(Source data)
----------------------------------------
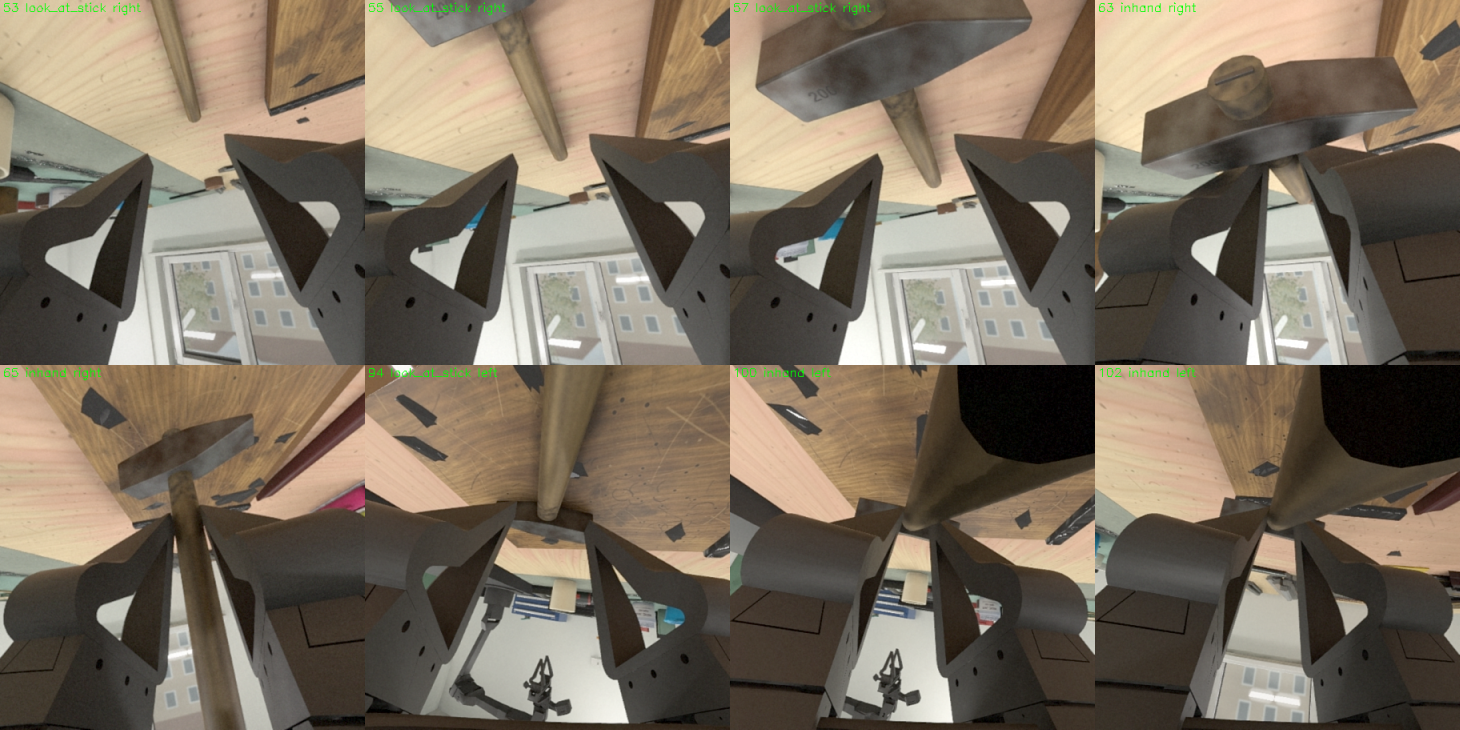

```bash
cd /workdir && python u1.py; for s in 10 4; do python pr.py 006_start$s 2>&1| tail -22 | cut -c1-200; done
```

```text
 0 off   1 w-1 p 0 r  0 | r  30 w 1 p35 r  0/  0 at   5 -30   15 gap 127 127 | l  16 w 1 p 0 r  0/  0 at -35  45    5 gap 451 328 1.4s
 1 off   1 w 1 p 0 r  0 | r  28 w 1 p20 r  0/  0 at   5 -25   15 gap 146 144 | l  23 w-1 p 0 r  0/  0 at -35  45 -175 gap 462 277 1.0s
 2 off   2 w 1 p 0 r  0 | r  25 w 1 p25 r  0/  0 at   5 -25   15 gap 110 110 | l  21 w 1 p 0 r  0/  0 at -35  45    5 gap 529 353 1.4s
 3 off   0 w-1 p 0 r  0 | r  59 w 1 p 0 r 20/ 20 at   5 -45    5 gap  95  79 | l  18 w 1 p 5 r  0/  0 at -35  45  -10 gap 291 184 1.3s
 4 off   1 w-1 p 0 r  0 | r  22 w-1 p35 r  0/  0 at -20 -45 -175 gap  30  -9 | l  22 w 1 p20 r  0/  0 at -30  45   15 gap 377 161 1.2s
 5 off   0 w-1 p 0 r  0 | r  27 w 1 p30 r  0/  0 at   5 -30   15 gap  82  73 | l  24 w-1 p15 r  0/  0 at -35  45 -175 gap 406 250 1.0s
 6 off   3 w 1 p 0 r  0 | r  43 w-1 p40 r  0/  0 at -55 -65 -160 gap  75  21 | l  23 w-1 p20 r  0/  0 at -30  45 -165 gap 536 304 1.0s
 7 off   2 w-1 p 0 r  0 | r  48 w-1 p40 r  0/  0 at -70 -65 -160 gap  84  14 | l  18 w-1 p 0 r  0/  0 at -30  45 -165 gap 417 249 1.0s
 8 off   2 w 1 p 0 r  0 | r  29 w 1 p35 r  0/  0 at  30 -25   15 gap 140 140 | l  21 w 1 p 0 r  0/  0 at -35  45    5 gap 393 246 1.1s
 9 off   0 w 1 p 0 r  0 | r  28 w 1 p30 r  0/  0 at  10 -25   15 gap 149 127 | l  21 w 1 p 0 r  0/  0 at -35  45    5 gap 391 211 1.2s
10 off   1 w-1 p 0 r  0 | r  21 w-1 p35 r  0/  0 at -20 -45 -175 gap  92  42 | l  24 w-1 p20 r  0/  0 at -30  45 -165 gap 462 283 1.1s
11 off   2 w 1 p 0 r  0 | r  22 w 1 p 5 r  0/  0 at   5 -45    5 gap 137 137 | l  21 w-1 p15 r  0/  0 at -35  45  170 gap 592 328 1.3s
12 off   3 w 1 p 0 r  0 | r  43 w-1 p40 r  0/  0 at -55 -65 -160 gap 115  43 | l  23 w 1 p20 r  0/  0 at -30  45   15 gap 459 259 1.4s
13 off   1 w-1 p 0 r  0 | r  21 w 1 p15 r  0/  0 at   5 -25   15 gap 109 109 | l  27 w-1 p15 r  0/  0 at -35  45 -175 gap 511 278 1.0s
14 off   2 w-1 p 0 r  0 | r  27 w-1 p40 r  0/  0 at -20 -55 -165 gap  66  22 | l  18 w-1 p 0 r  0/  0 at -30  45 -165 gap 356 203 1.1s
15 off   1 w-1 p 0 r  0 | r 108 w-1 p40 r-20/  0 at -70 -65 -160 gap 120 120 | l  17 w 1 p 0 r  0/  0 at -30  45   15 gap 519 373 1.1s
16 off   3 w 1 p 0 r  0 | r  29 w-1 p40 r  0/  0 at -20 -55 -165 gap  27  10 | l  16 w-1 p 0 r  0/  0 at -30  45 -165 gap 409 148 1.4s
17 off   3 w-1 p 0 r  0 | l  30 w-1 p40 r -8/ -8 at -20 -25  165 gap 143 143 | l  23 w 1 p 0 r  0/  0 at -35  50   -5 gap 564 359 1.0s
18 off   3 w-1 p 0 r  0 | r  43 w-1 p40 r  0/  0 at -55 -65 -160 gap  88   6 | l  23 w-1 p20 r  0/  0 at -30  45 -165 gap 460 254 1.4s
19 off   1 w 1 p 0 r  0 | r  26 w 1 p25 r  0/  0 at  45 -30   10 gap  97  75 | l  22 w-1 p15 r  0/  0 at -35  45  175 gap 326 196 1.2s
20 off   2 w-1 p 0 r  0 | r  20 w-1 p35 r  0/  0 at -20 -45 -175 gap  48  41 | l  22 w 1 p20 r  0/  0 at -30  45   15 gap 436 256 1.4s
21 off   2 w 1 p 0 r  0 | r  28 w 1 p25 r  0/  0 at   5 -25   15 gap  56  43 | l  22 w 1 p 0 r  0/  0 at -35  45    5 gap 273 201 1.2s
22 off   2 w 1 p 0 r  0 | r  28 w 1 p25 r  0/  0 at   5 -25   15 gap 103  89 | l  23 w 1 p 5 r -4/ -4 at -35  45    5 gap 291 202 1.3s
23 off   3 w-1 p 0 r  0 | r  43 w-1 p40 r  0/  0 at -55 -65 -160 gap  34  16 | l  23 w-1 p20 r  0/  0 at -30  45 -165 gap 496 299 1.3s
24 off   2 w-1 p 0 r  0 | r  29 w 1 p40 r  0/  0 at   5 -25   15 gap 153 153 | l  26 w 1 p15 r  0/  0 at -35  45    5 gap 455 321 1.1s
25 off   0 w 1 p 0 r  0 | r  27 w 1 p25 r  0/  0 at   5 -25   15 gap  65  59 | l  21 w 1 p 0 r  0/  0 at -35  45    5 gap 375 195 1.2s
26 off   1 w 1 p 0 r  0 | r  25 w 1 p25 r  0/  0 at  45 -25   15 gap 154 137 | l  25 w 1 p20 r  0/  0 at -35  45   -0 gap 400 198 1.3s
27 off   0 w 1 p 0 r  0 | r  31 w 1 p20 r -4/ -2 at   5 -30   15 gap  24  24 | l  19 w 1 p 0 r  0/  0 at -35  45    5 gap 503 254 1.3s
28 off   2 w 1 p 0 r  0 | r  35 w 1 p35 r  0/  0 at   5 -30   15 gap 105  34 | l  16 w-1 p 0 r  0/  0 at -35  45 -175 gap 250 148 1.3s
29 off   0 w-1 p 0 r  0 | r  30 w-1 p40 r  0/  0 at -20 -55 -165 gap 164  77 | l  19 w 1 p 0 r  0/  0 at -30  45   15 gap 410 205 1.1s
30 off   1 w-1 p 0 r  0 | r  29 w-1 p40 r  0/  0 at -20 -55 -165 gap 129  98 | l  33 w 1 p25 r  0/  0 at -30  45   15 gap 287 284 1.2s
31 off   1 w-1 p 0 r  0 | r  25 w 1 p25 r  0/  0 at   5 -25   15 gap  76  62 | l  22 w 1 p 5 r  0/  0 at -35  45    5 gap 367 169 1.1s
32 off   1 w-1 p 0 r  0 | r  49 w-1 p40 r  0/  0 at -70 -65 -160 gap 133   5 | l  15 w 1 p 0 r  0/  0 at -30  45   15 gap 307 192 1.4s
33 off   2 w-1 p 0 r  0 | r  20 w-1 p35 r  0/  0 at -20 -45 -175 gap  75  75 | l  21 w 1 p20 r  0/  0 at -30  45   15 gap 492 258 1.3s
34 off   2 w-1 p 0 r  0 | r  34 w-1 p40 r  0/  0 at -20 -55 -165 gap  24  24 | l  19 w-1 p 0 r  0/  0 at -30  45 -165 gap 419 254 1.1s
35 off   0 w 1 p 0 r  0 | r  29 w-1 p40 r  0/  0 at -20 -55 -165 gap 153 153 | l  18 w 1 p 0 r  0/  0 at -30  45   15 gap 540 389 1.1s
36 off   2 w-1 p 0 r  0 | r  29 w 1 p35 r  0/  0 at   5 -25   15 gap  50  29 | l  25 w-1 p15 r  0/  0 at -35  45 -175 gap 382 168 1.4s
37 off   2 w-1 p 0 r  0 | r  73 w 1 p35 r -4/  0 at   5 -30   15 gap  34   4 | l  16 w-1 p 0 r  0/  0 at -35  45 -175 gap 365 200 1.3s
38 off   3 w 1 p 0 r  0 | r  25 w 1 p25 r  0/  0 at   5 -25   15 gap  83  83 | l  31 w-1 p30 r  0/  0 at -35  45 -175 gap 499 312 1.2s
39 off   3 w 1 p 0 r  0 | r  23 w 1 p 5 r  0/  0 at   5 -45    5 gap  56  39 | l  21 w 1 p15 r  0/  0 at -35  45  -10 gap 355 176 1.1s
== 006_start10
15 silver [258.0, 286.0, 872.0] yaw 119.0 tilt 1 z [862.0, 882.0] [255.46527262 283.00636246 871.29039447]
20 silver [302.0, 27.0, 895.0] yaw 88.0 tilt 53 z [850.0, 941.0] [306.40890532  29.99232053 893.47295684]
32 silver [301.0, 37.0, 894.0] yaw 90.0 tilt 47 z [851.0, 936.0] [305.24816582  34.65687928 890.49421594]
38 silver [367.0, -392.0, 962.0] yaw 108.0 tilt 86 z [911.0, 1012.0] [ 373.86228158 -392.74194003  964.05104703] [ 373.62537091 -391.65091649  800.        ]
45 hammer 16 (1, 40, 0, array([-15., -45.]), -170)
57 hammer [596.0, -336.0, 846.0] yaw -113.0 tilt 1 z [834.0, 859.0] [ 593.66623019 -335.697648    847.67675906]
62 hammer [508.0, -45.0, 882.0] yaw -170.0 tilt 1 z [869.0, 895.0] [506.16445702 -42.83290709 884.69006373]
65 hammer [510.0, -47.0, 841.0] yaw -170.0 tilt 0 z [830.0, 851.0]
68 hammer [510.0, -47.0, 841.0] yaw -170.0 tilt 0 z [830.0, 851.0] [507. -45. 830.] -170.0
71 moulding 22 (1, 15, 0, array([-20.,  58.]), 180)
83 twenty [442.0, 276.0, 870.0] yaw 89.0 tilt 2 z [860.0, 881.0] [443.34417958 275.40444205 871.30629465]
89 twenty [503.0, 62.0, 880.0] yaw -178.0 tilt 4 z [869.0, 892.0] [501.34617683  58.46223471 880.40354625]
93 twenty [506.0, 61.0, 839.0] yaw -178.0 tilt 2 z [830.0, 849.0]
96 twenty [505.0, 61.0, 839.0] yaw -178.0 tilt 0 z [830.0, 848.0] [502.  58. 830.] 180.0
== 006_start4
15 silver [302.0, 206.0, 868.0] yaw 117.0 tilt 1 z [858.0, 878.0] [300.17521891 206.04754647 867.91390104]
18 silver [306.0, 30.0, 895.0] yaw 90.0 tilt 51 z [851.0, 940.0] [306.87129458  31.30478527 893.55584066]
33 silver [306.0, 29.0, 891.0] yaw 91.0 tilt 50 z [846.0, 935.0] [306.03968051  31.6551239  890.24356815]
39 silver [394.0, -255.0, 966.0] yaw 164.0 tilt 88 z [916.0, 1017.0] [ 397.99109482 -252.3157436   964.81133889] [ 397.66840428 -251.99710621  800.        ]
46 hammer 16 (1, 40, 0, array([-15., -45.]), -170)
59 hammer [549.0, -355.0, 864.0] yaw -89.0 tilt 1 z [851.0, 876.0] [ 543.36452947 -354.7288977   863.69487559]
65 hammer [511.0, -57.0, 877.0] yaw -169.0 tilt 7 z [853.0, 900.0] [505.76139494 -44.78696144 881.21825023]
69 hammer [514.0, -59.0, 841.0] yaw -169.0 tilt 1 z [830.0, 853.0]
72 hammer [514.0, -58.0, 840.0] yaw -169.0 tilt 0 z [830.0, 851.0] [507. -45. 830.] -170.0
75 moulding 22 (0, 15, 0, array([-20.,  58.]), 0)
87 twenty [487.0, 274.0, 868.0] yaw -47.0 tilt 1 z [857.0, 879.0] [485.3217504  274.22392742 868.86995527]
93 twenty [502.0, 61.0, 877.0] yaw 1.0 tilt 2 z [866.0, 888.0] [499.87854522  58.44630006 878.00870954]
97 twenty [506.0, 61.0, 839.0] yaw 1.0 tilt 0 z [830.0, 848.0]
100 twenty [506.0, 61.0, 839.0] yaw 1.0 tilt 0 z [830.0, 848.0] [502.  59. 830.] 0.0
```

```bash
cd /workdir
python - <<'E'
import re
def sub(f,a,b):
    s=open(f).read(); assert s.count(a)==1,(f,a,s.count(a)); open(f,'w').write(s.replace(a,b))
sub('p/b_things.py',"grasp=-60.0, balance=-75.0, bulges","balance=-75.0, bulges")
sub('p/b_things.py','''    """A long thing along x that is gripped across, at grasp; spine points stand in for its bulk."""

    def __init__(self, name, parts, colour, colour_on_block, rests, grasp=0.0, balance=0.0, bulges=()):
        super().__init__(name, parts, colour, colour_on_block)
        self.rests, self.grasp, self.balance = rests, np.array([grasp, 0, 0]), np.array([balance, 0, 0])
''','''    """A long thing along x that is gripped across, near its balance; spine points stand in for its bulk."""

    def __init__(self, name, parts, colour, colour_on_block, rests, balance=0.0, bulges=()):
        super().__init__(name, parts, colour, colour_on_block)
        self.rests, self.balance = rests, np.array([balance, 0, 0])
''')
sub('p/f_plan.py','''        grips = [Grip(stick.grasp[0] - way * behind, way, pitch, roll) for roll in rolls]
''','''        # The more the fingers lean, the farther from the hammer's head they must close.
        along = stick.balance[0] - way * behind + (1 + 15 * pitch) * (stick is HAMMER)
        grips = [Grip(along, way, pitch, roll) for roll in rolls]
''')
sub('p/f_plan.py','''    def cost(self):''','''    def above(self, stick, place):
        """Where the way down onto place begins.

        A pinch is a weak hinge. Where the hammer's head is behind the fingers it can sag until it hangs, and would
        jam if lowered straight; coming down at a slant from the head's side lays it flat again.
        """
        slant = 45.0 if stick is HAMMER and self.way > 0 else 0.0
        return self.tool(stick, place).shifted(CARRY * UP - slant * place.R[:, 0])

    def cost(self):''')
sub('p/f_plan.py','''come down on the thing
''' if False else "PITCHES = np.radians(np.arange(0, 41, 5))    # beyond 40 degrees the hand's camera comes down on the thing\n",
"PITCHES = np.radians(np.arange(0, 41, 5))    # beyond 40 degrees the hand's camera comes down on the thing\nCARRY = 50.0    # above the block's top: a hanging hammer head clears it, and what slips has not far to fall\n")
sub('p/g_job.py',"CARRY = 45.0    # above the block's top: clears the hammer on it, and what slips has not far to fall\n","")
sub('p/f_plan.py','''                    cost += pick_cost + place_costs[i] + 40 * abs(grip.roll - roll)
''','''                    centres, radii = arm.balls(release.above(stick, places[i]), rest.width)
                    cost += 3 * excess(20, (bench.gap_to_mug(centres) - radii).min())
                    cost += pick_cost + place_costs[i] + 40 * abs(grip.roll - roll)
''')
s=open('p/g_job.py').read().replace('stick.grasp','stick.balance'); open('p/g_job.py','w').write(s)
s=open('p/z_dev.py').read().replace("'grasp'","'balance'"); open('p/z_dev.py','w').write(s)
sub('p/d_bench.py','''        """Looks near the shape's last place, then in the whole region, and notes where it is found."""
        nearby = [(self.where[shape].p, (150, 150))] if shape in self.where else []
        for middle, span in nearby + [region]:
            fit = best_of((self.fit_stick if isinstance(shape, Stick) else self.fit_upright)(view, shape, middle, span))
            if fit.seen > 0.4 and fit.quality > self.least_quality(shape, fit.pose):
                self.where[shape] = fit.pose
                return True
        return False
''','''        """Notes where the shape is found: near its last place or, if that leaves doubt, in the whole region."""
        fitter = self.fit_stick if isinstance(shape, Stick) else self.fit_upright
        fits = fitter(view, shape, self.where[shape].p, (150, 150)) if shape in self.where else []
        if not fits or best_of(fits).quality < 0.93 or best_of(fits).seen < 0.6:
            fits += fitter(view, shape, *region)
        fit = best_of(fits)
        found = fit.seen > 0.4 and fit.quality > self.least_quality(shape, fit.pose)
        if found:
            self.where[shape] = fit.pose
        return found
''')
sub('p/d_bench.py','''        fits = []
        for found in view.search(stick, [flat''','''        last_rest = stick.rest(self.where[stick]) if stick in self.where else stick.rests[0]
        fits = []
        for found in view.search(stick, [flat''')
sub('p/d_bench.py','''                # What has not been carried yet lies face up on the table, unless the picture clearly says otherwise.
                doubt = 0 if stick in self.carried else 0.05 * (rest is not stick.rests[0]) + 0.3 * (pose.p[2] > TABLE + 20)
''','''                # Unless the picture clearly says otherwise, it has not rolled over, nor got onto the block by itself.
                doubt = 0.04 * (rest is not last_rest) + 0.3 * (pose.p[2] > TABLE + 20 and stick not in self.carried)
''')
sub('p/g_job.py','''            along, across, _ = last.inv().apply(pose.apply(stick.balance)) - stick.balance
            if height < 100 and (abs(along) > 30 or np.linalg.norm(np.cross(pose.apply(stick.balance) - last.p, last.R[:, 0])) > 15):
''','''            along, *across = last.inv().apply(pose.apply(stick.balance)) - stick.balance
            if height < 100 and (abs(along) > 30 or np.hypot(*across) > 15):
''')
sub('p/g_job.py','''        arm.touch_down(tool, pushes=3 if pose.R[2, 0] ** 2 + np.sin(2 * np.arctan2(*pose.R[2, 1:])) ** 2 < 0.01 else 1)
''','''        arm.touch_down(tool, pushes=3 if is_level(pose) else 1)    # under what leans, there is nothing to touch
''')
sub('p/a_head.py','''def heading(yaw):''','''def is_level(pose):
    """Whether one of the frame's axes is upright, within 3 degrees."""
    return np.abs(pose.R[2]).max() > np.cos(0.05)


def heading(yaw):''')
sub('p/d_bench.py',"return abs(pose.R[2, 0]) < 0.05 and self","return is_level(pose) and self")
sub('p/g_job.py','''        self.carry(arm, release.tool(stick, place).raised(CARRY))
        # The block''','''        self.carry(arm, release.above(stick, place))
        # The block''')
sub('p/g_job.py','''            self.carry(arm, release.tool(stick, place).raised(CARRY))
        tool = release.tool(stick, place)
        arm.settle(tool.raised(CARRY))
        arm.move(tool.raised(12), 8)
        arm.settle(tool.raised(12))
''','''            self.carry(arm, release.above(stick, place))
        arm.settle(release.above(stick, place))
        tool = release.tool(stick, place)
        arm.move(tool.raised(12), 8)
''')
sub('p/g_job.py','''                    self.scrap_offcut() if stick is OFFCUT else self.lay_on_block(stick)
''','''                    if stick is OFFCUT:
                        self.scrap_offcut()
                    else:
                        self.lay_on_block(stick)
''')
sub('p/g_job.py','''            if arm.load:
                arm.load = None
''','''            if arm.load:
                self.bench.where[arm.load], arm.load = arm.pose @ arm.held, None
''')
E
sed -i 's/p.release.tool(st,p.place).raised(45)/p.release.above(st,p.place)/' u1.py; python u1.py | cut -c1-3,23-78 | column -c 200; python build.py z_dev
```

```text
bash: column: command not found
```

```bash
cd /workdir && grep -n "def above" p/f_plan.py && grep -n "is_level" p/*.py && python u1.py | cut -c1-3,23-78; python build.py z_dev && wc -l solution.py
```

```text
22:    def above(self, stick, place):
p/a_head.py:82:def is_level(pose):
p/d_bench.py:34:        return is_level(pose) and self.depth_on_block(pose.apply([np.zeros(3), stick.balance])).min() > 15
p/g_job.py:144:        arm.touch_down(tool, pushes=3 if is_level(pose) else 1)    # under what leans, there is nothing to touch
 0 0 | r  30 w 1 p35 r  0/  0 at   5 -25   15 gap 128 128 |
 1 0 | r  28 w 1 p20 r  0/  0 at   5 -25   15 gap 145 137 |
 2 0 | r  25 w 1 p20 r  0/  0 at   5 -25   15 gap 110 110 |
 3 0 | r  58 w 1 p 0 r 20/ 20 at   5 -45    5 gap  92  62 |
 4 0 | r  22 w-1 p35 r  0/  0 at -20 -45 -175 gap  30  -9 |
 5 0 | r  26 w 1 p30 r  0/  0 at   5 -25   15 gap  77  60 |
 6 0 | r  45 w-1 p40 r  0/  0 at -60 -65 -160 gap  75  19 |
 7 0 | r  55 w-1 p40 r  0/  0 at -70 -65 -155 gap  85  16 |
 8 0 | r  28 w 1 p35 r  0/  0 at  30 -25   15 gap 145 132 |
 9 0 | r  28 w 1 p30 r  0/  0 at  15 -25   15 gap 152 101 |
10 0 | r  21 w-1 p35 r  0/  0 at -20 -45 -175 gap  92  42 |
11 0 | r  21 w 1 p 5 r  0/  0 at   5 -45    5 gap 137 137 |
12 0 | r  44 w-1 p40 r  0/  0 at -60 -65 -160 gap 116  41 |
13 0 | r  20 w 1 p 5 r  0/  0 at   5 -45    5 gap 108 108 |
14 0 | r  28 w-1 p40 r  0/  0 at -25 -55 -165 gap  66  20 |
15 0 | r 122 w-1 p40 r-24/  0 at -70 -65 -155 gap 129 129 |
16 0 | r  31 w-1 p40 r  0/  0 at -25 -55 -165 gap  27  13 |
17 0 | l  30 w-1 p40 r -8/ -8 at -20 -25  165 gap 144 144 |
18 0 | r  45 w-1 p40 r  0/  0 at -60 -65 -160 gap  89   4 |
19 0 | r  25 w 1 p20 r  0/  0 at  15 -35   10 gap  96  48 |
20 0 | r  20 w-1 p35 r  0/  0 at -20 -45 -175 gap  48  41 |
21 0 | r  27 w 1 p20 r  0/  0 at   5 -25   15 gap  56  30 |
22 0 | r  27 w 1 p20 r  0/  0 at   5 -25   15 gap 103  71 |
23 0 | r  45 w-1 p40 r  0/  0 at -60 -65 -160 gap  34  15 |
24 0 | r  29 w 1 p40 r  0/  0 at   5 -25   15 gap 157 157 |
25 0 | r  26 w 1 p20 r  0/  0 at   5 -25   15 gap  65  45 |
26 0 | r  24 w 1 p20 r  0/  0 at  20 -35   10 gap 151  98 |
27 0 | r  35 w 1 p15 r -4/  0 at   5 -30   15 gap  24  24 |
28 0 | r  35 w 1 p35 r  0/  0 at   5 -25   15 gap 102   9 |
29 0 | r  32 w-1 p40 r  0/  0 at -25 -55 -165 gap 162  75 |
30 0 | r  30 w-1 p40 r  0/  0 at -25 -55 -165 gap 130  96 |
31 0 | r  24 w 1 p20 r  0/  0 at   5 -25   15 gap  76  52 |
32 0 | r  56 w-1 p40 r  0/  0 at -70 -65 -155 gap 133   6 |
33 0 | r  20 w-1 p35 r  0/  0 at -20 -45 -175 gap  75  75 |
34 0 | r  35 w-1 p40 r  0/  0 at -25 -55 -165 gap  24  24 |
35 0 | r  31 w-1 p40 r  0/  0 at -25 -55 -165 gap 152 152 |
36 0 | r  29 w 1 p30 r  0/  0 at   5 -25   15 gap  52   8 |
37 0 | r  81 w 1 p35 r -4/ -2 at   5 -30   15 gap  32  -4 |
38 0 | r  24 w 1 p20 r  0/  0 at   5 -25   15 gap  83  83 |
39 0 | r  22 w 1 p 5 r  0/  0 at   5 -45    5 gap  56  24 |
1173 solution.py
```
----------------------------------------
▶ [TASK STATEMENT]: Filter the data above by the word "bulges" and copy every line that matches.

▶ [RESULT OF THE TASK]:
sub('p/b_things.py',"grasp=-60.0, balance=-75.0, bulges","balance=-75.0, bulges")
    def __init__(self, name, parts, colour, colour_on_block, rests, grasp=0.0, balance=0.0, bulges=()):
    def __init__(self, name, parts, colour, colour_on_block, rests, balance=0.0, bulges=()):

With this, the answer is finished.